The tool @karolyi maintains is designed to replace using Certbot - instead of invoking certbot renew, users invoke the daneupdate command which handles the DANE pre/post work and wraps the Certbot functionality. The confusion @9peppe had above is from the line in the readme stating "It entirely replaces the certbot renew command" - the daneupdate does not alter certbot to replace the renew subcommand, but is a drop-in replacement for invoking Certbot, as in cerbot renew, entirely.

i.e the commandline would change as:

- (certbot-3.12.2) $ certbot renew
+ (daneupdate-3.12.2) $ daneupdate

Instead of interacting with Certbot's internals and private defs as the current system does, another approach would be for the daneupdate command to invoke Certbot with the necessary flags (such as) --config-dir. Under this approach, end users would never invoke Certbot – all the usage that requires --config-dir would happen programmatically through the daneupdate command.

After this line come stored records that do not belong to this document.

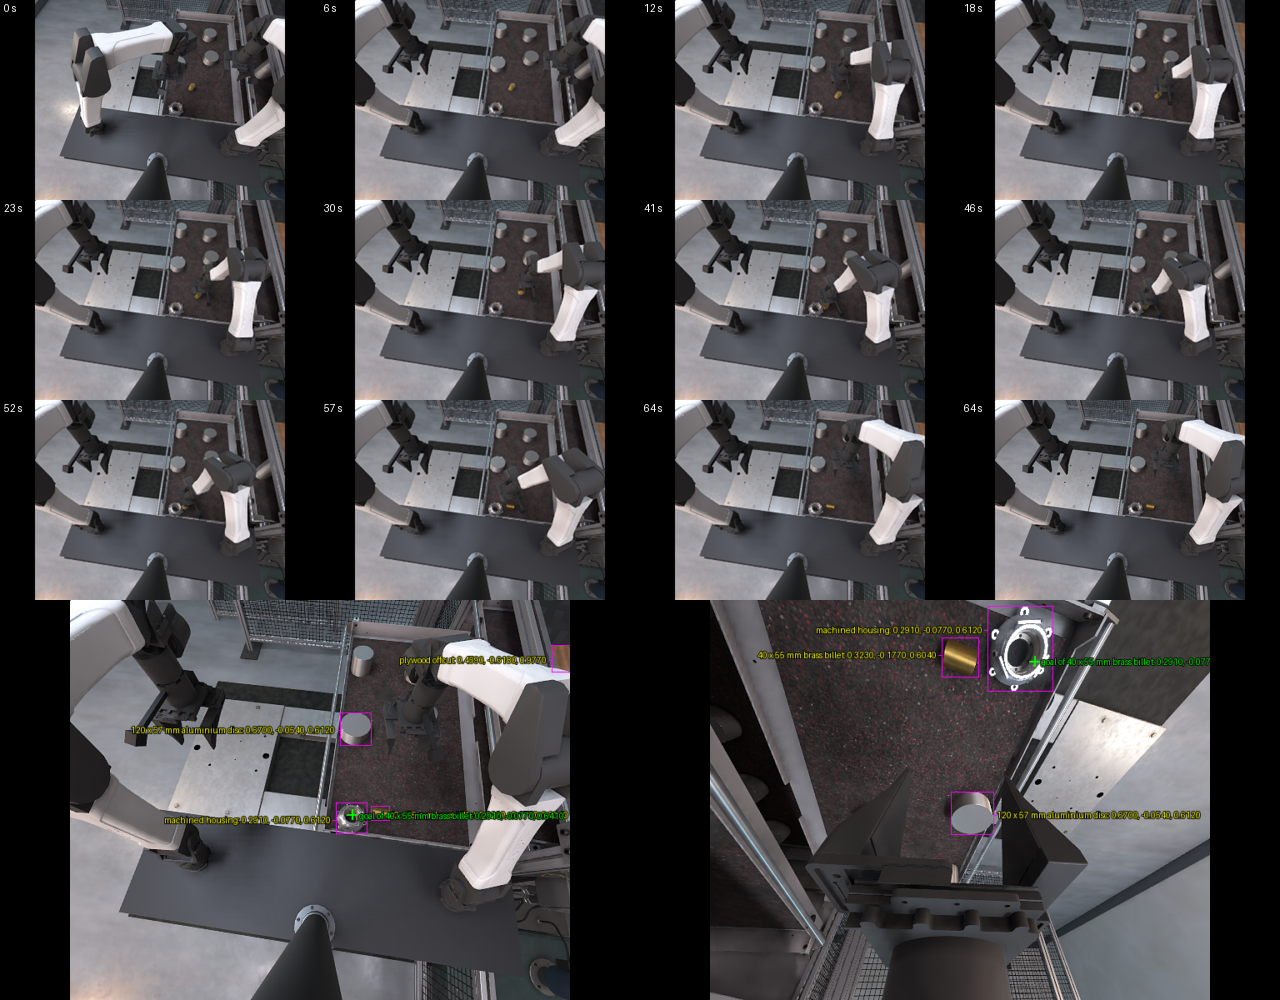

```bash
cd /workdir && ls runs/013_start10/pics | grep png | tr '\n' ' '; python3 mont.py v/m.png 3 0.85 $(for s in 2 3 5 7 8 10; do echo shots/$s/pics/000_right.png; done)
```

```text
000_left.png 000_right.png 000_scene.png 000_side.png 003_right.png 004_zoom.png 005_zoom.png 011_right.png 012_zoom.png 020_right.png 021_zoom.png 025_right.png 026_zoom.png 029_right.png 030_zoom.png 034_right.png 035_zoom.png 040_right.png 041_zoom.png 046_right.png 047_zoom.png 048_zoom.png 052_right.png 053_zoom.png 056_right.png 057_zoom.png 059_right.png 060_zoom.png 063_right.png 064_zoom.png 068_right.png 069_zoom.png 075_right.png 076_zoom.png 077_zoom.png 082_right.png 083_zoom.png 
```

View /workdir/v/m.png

Using --deploy-hook would not work for this setup for a few reasons, but primarily because there would still be a race condition between (1) when Certbot writes the files to disk and (2) when the --deploy-hook moves them. It is possible that a mixture of using a custom --cert-name in conjunction with --deploy-hook could avoid these problems, but I think that starts to overcomplicate things far more than an isolated --config-dir environment would - and all of this still needs to be wrapped into the pipeline of functionality the tool provides via a certbot plugin or invoking Cerbot through a subprocess, so there really isn't a concern for end-users getting confused.

@karolyi wants to avoid subprocesses, so this is likely not a solution for them, but I do think it is the least fragile and most manageable approach.

I don't see any inconsistency there, and that is pretty obvious. Some people are just rushed or stupid, and useful tools should not be abandoned or discouraged because of that.

Edit: The --deploy-hook idea I have is this- use a custom --cert-name=dane-{NAME}, then use a deploy hook to migrate that cert into whatever directory that needs to be. That would allow the cert to eventually be installed as if it were --cert-name={NAME} but without getting caught by process that is monitoring that directory for changes between originally writing the file to disk and whatever actions need to be taken beforehand in the deploy hook. I think should address the concerns , but I very well could be wrong as I'm not very familiar with the DANE integration and only skimmed the codebase.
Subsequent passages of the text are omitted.